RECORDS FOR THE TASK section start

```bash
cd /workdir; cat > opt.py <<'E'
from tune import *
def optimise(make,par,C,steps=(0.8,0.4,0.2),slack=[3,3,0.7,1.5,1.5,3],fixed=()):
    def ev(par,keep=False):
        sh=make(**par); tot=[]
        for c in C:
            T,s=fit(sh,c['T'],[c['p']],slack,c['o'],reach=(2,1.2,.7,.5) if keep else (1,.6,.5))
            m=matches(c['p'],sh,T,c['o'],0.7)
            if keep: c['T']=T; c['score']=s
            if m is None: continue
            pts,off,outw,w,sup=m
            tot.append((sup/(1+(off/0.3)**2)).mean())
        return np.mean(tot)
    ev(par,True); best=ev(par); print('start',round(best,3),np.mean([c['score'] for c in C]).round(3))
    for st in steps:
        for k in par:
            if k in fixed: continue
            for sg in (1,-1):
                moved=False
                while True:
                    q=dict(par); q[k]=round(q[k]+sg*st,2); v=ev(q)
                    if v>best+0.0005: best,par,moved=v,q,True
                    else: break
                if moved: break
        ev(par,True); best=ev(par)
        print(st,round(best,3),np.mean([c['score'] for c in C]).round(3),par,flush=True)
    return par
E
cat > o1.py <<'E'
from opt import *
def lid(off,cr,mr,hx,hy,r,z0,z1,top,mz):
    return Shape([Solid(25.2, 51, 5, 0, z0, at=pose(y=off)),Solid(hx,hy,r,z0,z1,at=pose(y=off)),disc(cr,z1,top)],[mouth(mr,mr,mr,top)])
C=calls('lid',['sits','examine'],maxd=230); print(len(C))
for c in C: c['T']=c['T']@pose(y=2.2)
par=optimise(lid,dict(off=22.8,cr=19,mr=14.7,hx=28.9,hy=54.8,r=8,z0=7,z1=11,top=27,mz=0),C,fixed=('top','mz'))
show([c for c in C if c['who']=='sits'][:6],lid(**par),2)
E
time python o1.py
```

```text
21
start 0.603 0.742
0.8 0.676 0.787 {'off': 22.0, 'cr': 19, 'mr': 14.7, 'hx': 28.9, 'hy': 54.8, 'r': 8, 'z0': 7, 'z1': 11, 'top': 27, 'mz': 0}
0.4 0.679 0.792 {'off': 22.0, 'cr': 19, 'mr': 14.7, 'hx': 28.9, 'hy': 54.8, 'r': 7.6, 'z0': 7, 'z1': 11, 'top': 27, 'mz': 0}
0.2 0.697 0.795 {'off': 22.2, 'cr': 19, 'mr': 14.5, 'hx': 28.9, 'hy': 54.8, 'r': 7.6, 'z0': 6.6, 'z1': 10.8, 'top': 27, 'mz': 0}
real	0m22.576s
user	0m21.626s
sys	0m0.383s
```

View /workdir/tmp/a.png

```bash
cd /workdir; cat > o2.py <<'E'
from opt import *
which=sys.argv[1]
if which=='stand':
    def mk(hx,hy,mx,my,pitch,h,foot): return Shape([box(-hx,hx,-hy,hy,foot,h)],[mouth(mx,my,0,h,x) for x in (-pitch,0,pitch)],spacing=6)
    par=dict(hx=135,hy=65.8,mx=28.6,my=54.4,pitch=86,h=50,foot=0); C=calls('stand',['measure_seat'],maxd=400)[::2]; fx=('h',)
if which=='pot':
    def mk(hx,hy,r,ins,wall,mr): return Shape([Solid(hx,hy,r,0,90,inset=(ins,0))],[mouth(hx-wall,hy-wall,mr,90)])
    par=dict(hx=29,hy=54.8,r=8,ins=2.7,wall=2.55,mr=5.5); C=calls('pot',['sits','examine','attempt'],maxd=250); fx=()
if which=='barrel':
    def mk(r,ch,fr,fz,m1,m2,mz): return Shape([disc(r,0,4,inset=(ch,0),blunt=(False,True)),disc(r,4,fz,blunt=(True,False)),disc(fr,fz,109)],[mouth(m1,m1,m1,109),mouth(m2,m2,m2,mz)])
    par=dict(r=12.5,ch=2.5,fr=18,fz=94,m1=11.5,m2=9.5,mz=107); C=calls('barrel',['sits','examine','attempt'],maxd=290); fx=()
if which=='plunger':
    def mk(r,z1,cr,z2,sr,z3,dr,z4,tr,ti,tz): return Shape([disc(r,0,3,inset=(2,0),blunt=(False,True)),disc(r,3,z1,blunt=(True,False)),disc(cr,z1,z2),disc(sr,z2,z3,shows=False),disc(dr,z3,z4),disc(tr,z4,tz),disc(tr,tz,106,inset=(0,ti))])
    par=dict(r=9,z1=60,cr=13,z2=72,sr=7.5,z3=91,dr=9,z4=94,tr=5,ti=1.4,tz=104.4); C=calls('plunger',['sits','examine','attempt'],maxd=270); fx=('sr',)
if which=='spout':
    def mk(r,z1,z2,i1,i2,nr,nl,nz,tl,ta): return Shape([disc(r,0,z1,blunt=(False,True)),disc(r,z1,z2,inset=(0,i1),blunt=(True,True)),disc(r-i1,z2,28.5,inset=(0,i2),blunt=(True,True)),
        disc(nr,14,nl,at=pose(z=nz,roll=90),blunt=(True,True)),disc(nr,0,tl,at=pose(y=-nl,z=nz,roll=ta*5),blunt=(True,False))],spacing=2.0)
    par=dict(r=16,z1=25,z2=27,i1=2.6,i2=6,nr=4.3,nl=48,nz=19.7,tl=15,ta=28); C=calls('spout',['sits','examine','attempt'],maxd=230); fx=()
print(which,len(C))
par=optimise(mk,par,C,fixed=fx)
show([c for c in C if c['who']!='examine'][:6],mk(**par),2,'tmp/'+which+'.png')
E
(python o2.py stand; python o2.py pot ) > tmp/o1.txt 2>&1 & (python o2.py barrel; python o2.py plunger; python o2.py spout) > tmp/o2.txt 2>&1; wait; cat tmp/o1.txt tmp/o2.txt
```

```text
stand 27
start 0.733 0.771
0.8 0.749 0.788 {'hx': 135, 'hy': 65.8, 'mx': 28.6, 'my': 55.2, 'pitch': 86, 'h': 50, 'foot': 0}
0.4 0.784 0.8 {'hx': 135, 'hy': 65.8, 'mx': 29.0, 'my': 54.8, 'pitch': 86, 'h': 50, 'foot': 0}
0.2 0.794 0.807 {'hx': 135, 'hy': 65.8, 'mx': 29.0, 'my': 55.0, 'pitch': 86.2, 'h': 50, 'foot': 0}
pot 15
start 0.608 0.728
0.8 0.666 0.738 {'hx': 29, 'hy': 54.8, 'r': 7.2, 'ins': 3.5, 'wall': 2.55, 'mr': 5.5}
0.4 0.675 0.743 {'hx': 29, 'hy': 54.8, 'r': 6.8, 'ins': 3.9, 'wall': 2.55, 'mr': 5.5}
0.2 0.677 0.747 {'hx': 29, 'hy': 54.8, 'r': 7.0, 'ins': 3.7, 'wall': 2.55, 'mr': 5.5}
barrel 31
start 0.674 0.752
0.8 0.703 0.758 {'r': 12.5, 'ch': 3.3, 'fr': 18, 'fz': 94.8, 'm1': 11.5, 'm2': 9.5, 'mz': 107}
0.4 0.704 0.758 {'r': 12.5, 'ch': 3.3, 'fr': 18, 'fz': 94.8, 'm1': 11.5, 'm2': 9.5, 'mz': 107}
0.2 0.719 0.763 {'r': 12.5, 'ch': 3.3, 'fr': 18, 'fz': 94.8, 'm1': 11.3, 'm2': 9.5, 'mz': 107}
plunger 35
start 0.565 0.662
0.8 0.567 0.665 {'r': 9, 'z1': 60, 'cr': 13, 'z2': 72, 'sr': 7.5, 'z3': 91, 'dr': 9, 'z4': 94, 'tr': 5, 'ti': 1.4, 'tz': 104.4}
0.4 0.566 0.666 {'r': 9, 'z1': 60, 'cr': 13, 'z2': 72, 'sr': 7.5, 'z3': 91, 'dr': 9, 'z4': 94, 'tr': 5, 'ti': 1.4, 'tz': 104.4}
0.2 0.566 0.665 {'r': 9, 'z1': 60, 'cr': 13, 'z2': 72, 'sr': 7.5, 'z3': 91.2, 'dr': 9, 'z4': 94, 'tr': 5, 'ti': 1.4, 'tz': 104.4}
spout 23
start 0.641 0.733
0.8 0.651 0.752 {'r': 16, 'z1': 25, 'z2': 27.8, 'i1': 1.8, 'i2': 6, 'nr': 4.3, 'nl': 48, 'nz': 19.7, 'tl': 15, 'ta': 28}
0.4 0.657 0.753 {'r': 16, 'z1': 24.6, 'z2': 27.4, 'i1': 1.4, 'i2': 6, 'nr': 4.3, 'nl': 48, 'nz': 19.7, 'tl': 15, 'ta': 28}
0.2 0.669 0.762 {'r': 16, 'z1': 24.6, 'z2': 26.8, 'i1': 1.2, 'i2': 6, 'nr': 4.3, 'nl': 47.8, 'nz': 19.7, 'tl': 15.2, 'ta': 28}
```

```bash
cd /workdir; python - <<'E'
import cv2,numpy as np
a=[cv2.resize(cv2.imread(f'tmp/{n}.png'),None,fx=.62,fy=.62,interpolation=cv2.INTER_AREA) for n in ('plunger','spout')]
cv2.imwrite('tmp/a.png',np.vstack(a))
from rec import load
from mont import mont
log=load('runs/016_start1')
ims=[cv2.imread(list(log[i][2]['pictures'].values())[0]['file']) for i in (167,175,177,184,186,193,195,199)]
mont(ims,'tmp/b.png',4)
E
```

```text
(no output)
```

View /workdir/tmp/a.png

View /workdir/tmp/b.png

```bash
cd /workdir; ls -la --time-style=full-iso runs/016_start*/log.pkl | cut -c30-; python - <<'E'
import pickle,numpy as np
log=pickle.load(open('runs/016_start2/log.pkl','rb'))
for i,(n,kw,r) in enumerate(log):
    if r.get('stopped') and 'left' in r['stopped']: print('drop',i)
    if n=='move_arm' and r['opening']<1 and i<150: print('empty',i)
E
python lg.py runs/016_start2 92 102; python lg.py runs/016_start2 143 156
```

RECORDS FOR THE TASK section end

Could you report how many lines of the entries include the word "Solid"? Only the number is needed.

2